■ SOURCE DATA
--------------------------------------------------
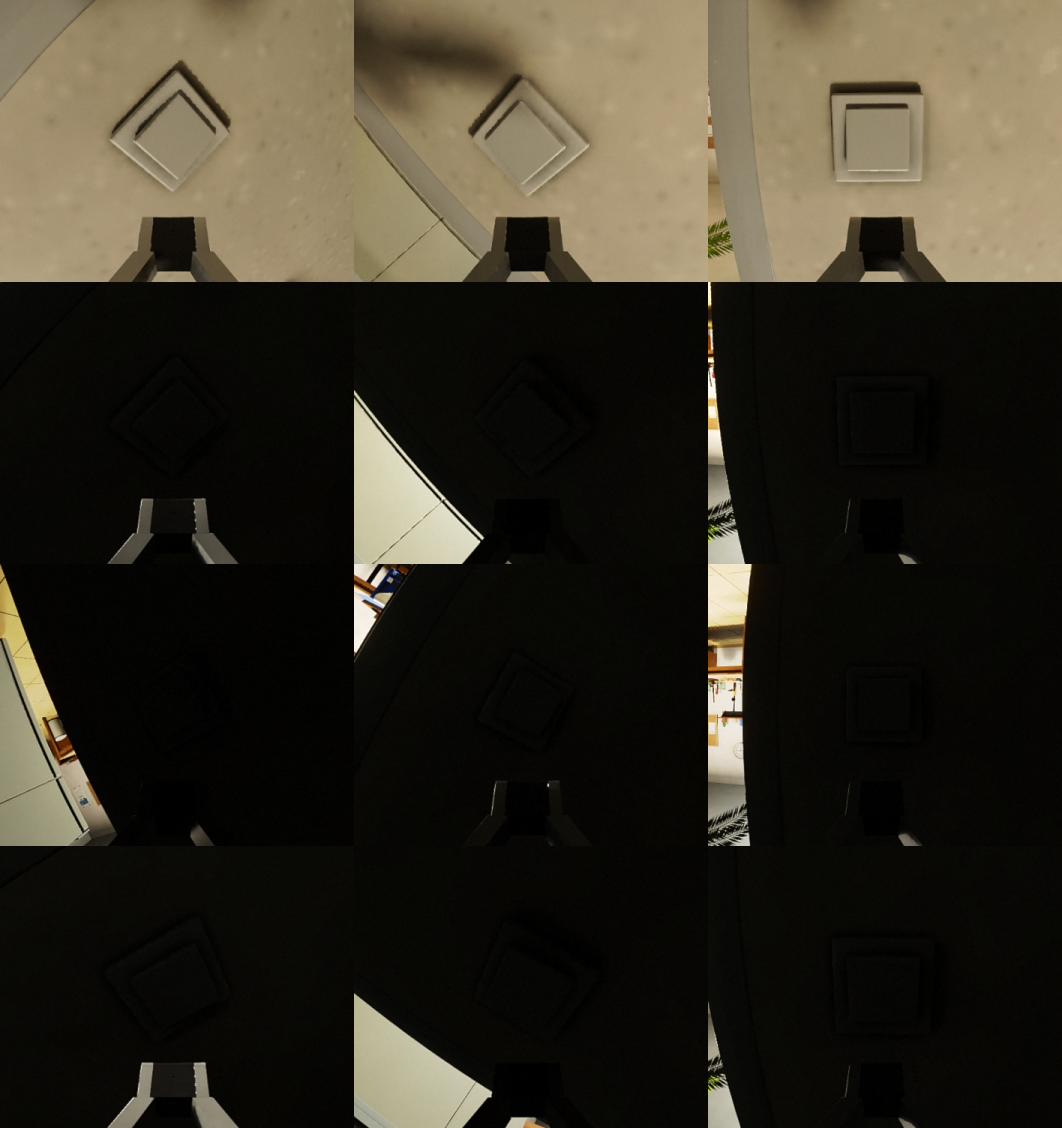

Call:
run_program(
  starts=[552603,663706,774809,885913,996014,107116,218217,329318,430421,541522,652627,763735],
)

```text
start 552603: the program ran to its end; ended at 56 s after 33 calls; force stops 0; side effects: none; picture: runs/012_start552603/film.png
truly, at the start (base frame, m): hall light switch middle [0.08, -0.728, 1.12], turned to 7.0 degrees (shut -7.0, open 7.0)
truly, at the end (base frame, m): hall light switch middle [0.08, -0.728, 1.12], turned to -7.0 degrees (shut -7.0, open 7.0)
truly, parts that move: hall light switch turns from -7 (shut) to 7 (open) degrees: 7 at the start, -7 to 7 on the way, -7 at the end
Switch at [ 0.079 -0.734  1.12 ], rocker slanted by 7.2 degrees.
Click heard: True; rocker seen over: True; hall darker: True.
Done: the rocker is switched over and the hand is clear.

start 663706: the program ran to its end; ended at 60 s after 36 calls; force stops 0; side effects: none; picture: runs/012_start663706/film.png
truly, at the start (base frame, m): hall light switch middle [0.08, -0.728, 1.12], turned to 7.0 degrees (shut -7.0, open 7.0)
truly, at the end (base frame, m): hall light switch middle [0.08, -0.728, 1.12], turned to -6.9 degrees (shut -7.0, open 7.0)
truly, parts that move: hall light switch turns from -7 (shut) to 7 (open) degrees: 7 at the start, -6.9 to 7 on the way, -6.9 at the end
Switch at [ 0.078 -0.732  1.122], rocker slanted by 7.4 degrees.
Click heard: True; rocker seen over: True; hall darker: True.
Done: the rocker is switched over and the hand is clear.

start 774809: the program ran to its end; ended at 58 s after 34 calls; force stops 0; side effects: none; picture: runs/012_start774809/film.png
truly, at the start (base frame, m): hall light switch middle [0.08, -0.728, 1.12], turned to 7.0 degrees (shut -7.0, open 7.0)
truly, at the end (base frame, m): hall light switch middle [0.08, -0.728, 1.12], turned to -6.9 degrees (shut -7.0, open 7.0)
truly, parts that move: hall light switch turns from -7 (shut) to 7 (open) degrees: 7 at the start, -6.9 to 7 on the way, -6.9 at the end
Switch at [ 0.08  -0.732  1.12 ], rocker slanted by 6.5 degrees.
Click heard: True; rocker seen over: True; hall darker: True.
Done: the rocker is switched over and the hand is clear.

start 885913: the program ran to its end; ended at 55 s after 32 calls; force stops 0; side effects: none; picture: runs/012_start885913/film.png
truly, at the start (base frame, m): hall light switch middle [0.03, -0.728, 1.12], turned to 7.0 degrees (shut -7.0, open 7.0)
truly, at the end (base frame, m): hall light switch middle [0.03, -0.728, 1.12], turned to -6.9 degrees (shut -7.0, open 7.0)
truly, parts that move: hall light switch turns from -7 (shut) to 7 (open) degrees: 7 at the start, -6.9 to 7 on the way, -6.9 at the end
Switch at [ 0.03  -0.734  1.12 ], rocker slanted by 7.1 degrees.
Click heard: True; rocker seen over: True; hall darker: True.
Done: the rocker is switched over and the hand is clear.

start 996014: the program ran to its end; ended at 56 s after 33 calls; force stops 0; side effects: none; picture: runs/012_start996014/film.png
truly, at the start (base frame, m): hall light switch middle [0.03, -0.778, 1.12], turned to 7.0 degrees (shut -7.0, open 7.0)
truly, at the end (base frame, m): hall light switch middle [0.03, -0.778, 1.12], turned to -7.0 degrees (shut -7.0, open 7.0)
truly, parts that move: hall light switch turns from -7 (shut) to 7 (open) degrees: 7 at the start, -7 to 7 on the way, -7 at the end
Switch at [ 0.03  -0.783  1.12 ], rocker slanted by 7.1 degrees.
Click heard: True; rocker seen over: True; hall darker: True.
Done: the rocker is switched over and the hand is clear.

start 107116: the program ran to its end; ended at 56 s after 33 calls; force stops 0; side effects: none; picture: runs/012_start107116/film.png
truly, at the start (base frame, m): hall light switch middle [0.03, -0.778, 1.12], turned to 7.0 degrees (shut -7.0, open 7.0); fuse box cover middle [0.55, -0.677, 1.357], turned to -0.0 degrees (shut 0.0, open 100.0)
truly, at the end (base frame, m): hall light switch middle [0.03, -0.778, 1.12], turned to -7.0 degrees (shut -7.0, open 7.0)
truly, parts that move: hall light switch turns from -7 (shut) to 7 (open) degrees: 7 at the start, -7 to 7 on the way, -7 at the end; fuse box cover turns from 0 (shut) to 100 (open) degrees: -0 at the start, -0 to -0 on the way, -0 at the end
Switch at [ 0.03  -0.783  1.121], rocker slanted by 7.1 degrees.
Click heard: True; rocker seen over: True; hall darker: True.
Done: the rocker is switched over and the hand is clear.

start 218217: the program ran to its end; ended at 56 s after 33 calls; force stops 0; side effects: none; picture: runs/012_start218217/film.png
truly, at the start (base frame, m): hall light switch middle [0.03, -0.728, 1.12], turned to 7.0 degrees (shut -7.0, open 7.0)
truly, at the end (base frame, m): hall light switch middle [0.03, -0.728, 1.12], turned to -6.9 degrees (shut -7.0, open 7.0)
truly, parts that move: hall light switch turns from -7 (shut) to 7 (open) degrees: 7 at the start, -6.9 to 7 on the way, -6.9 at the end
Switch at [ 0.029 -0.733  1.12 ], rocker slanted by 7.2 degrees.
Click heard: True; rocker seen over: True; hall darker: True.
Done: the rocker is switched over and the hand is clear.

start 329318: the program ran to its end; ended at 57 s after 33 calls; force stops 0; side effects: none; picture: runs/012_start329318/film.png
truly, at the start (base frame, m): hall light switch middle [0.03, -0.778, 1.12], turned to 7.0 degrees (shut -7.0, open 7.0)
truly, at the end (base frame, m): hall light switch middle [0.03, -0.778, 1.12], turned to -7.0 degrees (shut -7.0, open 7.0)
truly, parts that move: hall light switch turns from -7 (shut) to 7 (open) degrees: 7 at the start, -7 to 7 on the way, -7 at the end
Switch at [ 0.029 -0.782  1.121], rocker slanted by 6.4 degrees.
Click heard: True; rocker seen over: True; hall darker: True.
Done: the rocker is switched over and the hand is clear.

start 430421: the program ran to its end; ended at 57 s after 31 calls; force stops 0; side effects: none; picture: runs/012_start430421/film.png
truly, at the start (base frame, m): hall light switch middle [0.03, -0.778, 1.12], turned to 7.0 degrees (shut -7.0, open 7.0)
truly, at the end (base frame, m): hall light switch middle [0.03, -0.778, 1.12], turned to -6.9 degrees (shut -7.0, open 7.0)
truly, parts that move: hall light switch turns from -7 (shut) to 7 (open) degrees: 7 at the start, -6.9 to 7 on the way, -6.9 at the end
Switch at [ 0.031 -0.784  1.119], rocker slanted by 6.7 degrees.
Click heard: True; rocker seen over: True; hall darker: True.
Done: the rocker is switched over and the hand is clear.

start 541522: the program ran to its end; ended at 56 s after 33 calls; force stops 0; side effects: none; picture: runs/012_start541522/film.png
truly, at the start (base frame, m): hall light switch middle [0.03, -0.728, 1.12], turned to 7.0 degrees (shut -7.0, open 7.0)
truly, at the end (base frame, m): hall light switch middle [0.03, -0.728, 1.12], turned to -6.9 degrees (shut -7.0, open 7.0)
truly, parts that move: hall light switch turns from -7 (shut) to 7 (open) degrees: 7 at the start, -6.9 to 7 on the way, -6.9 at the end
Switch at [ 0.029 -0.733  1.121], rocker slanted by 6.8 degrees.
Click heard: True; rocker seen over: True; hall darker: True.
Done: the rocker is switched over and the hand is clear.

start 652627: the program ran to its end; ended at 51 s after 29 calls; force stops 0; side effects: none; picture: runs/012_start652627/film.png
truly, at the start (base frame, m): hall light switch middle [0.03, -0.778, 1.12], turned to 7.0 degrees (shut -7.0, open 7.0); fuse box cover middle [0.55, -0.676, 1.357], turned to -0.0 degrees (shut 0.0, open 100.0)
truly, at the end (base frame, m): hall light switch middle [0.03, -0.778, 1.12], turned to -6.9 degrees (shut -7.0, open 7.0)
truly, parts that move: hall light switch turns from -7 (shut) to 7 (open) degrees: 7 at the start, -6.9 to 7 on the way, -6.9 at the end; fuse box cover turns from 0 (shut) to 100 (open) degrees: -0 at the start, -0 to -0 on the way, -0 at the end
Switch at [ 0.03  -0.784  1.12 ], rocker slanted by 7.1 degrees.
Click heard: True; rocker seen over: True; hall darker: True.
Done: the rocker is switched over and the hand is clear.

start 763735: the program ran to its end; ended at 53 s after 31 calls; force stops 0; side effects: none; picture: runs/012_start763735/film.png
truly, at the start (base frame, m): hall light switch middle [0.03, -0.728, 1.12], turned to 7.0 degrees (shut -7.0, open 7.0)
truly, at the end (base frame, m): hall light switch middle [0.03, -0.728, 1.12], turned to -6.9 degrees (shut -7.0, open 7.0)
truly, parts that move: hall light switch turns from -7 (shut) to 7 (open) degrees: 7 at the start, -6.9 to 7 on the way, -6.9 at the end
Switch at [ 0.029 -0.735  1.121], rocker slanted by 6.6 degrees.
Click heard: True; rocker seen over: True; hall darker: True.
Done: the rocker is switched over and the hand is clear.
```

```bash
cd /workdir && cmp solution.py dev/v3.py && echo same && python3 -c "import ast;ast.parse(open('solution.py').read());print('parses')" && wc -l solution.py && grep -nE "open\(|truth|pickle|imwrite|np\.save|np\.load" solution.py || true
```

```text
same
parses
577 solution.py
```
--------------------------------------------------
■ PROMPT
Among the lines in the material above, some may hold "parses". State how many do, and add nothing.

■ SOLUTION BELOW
2